Lawrence M. Axelrod graduated from Stuyvesant High School in New York City and attended the State University of New York at Stony Brook during the quiet years, 1967 through 1971. After waiting tables during a year's respite from academia, he enrolled in the University of Southern California Law Center. Upon graduation, he joined the tax department of a then Big 8 accounting firm which suffered from the delusion that he could be made a CPA. In 1977, following a year and a half of tax practice, with emphasis in estate planning, Mr. Axelrod went to work for the Office of Chief Counsel, Legislation and Regulations Division, of the IRS in Washington, DC. In light of his estate planning experience, the IRS assigned him to the Corporate Branch where he drafted regulations on investment credit for movies and bad-debt deductions for thrift institutions, in addition to regulations on consolidated returns.
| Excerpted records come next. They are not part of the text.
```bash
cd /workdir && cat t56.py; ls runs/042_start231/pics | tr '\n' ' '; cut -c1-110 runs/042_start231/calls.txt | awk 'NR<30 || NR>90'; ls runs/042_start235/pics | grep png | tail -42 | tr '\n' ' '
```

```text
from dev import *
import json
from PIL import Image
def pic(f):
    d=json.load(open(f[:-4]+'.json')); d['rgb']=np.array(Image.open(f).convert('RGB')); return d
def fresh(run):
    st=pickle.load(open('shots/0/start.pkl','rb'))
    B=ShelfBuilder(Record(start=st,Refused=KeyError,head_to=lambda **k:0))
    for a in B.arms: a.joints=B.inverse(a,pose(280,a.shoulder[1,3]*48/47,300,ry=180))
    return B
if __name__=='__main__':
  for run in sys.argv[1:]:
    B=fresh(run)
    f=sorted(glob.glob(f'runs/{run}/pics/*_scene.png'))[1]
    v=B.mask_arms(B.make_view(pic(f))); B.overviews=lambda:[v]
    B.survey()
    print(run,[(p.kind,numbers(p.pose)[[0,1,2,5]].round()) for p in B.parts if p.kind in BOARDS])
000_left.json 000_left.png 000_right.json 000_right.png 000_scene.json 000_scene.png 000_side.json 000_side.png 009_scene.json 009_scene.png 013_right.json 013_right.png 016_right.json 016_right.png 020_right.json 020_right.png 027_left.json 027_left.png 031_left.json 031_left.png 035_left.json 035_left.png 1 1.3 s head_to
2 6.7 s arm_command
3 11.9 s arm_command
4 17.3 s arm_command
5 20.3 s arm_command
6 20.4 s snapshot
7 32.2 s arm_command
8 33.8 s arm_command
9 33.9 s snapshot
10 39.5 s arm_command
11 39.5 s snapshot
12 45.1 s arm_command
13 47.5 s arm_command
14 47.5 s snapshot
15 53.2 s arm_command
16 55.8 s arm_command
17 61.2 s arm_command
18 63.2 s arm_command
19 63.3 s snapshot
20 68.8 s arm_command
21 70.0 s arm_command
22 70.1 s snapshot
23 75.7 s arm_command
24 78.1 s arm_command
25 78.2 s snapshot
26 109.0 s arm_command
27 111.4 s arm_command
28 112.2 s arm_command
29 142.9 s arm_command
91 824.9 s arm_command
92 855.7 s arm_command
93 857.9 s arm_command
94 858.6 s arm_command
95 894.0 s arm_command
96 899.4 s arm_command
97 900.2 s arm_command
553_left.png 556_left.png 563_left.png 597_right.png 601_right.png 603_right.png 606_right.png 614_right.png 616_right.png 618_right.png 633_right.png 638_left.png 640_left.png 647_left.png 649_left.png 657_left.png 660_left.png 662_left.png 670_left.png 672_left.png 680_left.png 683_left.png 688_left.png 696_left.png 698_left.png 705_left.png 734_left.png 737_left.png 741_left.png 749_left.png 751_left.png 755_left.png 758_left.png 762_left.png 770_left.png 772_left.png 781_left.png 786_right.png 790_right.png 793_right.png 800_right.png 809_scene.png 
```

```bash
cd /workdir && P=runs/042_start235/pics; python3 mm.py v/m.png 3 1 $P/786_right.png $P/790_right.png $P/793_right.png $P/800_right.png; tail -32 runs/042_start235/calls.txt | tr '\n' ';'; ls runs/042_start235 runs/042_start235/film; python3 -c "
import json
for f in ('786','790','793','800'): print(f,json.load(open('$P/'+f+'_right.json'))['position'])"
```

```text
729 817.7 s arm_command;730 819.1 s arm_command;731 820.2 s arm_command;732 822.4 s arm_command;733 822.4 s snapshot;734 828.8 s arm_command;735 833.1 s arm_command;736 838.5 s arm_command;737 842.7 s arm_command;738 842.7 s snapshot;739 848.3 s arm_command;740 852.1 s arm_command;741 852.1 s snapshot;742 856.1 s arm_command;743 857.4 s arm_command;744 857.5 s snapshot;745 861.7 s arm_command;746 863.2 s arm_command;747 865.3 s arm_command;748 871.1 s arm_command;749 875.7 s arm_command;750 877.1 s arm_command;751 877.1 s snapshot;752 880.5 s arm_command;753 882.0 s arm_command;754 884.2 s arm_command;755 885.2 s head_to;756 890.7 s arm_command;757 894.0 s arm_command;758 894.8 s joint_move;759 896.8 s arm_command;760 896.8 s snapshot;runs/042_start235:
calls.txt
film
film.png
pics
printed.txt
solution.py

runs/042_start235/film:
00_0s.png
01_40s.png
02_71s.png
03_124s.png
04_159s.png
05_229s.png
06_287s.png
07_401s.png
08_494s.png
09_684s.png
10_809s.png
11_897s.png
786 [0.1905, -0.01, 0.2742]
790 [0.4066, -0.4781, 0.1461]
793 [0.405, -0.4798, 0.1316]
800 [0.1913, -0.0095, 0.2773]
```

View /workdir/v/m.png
The Tax Court declared his bad-debt deduction regulations invalid on three occasions - and three times was reversed. During his tenure at the IRS, he received an MLT degree from Georgetown University Law Center.
In 1981, having served his commitment with the Service, Mr. Axelrod joined the Washington Service Center of Touche Ross. In 1985, he was admitted to the partnership.
From 1987 to 1988, he served as chairman of the ABA Tax Section Committee on Affiliated and Related Corporations. He is the author of numerous articles on consolidated return issues, including "The Supreme Court, Consolidated Returns, and 10-Year Carrybacks" which was cited in Justice Souter's 2001 opinion in United Dominion Industries, Inc. Also, his article on consolidated AMT was cited in Judge Cohen's opinion for the Tax Court in State Farm Insurance Co. v. Commissioner. His 1997 article, "Are Consolidated Returns Obsolete?," exploring the impact of the check-the-box regulations on consolidated groups, was selected for republication by Tax Notes to commemorate the magazine's 40th anniversary. His opinion for the Rite Aid Corporation, supporting the company's tax return position that the Loss Disallowance Regulations were reasonably vulnerable to judicial scrutiny, became the basis for the taxpayer's successful challenge to the validity of those regulations.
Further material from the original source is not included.